Cem anos de mecânica quântica e a Paraíba no centro da revolução

Por Percival Henriques
Em julho de 1925, um jovem alemão de 23 anos fugiu para uma ilha. Werner Heisenberg buscava alívio para sua alergia ao pólen. Encontrou algo maior. Na solidão de Heligoland, entre caminhadas e silêncio, ele destruiu o conceito de órbitas e reescreveu a física.
A mecânica quântica nasceu assim. Da curiosidade obstinada de jovens cientistas que não aceitavam as respostas prontas. Nenhum deles imaginava que sua teoria geraria o laser, o transistor, a ressonância magnética, o GPS. A ONU declarou 2025 o Ano Internacional das Ciências e Tecnologias Quânticas. É tempo de celebrar. E de agir.
A terra de Lynaldo Cavalcanti
É impossível falar da história da ciência e tecnologia no Brasil sem falar da Paraíba. Em 1954, quando os estados mais desenvolvidos ainda pensavam em criar estruturas sobre o assunto, Campina Grande já tinha a Fundac. O IBM 1130, terceiro mainframe instalado no Brasil, chegou ali em 1968.

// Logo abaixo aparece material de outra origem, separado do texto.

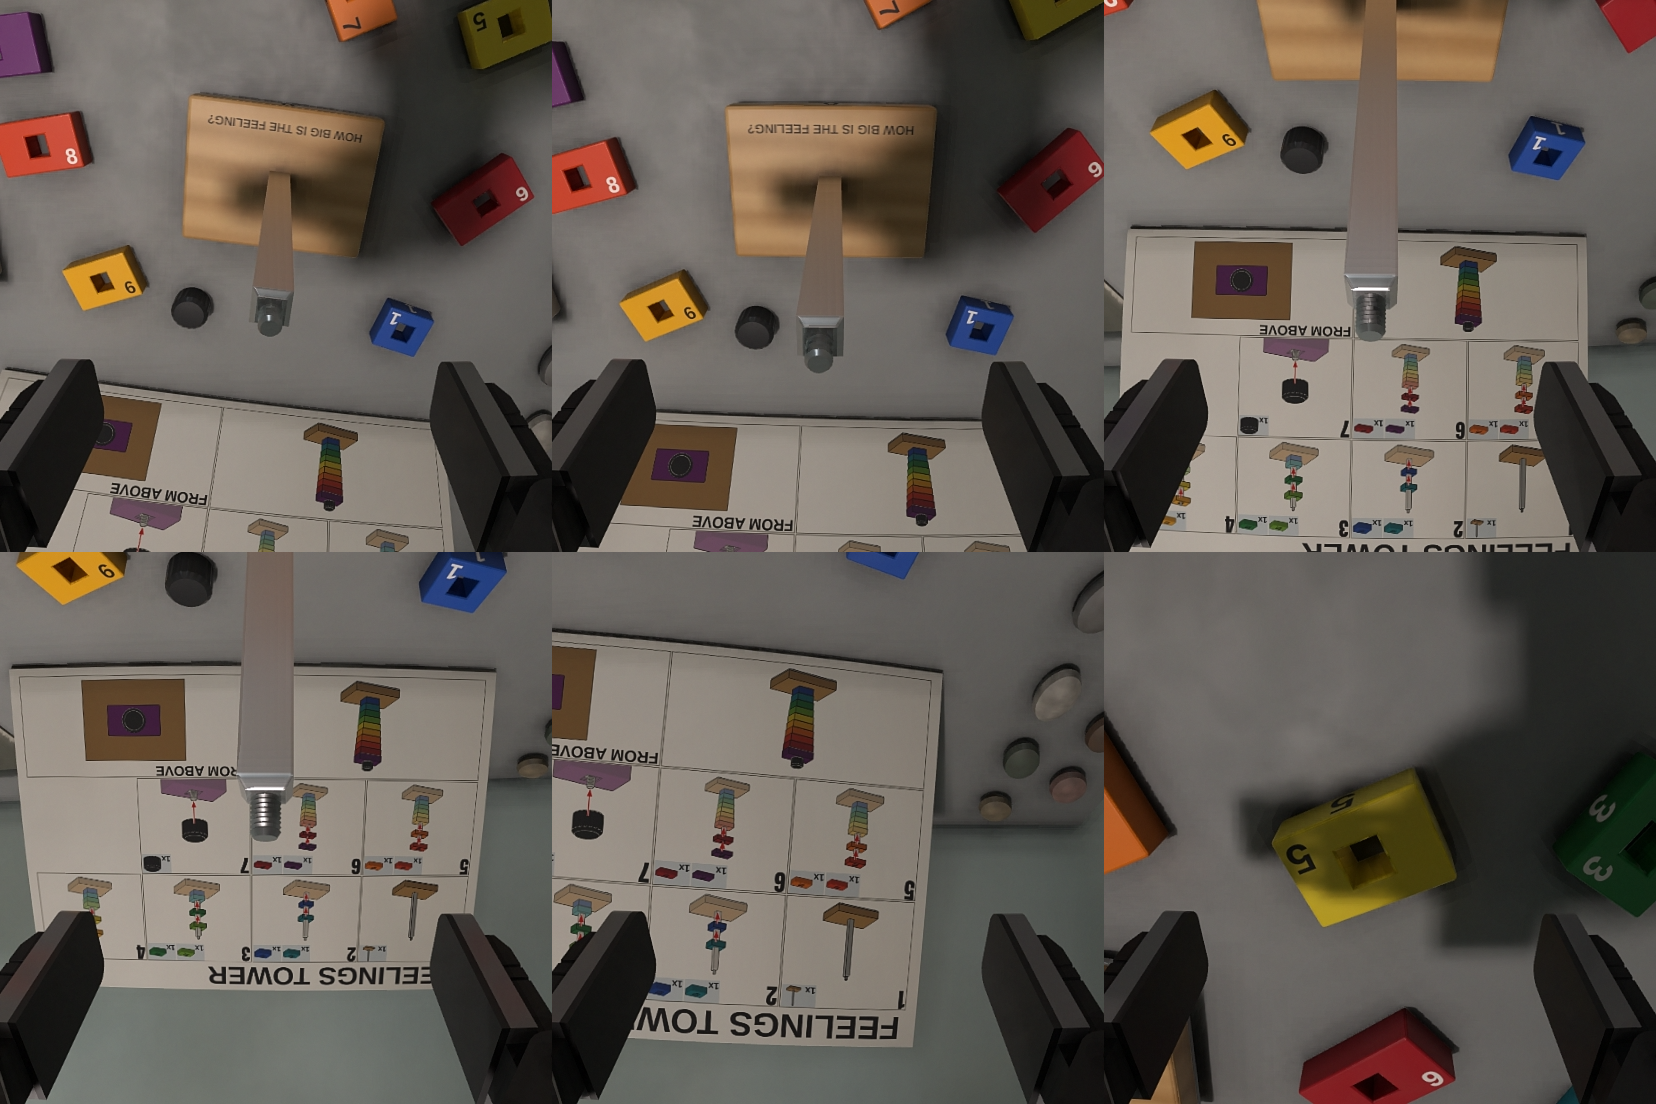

E foi um paraibano de Campina Grande quem presidiu o CNPq entre 1980 e 1985. Lynaldo Cavalcanti de Albuquerque criou o Laboratório Nacional de Radiação Síncrotron. Foi reitor da UFPB. Ajudou a interiorizar o ensino superior no Nordeste.
Essa herança não é memória. É DNA.
Uma década de luta
Em 2012, começamos a batalhar pela computação quântica na Paraíba. Entre 2013 e 2018, organizamos escolas quando o tema ainda soava como ficção científica. O secretário de Ciência e Tecnologia que nos apoiou naquele momento chamava-se João Azevêdo. Hoje ele é governador.
Um estado cujo ex-secretário de C&T se torna governador não é acidente. É consequência de uma cultura que valoriza conhecimento.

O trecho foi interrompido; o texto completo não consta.